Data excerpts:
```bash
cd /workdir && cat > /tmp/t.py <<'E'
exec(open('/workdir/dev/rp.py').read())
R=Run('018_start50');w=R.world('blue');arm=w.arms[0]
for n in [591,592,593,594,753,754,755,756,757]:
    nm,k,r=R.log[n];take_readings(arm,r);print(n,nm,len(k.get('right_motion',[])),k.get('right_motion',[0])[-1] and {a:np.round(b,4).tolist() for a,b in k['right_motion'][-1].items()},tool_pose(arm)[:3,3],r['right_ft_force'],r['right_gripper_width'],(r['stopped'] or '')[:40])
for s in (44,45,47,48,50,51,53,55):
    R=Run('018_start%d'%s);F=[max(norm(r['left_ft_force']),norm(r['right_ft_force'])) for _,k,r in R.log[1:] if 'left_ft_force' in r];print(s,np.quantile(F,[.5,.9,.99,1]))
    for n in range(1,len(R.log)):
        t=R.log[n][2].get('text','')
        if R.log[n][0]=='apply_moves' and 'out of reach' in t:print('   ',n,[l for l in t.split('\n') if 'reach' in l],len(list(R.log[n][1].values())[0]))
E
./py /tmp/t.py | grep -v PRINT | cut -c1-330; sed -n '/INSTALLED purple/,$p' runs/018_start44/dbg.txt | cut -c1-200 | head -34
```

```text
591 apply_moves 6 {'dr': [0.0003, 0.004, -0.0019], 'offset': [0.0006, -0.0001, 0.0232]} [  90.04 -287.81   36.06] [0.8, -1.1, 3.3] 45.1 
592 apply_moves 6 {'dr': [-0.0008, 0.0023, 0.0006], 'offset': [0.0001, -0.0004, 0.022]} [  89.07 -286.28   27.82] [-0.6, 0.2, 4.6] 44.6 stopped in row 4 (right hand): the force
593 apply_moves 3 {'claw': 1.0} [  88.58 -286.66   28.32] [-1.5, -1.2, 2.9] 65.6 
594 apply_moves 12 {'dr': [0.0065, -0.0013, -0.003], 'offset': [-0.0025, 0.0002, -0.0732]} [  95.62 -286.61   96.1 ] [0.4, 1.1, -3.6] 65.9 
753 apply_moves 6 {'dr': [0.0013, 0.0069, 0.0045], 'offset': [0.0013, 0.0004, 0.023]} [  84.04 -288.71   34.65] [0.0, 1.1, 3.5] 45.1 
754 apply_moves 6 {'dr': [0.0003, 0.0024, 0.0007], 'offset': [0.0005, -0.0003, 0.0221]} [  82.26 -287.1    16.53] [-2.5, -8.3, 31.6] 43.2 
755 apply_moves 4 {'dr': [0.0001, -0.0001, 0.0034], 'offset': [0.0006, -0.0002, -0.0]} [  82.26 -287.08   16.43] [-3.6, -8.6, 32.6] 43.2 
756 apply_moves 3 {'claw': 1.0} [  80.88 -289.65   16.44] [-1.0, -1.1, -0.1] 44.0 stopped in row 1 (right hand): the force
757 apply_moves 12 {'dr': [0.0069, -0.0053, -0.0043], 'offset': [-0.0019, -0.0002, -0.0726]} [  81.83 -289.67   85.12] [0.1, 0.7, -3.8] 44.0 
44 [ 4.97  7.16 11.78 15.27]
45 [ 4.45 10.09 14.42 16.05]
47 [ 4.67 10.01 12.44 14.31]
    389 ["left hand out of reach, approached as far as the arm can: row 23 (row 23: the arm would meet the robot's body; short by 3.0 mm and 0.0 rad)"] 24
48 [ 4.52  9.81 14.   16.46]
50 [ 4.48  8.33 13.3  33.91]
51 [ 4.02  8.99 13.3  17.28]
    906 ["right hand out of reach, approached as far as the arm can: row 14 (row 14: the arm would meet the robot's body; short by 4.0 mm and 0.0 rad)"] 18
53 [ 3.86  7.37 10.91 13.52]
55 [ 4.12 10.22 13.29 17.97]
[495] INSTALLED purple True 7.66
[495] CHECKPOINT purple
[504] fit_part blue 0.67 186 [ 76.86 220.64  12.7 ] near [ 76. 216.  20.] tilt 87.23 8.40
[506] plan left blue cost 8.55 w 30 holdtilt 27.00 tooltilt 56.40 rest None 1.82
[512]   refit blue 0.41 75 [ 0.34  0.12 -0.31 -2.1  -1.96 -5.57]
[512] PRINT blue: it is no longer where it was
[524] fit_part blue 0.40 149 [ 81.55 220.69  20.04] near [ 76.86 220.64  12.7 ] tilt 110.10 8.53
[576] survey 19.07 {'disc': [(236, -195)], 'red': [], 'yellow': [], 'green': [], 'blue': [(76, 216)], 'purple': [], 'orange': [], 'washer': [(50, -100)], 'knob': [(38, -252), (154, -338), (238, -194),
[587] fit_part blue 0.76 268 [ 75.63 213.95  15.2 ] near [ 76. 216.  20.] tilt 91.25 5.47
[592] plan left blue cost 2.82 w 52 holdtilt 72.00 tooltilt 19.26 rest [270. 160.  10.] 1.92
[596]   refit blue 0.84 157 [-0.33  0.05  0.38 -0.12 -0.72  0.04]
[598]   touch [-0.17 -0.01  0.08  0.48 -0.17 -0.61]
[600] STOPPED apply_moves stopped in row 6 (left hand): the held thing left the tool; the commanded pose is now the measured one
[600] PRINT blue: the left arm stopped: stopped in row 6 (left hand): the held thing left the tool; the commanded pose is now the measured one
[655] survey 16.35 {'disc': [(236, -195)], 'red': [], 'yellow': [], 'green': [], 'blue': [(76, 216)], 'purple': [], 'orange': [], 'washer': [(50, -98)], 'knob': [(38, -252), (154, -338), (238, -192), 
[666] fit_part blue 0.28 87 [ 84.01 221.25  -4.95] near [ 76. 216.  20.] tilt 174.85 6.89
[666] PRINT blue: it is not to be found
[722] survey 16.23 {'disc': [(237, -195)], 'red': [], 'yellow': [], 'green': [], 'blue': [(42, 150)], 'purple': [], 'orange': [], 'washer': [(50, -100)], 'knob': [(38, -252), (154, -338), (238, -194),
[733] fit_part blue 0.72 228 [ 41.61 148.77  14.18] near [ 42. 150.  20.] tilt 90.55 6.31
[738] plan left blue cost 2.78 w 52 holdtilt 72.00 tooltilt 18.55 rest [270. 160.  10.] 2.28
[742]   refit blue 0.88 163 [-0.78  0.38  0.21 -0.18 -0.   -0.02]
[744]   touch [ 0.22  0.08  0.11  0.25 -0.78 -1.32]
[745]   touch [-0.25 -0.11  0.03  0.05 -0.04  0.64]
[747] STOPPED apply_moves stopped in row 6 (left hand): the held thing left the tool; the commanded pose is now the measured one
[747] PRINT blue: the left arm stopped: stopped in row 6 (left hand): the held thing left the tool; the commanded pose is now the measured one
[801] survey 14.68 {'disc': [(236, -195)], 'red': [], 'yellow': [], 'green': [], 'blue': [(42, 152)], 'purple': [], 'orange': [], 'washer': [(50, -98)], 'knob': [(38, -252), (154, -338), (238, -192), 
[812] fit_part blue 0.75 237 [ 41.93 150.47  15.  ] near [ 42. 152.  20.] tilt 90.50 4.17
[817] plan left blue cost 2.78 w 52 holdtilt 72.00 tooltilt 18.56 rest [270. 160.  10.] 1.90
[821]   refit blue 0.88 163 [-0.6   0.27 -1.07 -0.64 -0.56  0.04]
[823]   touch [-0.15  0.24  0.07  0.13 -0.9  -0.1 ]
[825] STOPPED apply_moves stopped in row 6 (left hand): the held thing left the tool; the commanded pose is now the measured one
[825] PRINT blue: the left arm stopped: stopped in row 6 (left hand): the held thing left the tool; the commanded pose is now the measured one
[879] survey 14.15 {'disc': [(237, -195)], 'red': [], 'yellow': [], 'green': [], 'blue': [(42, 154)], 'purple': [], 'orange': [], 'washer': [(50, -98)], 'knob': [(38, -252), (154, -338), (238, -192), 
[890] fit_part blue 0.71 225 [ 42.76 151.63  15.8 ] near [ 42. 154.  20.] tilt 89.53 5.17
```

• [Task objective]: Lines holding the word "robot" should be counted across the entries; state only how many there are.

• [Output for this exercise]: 2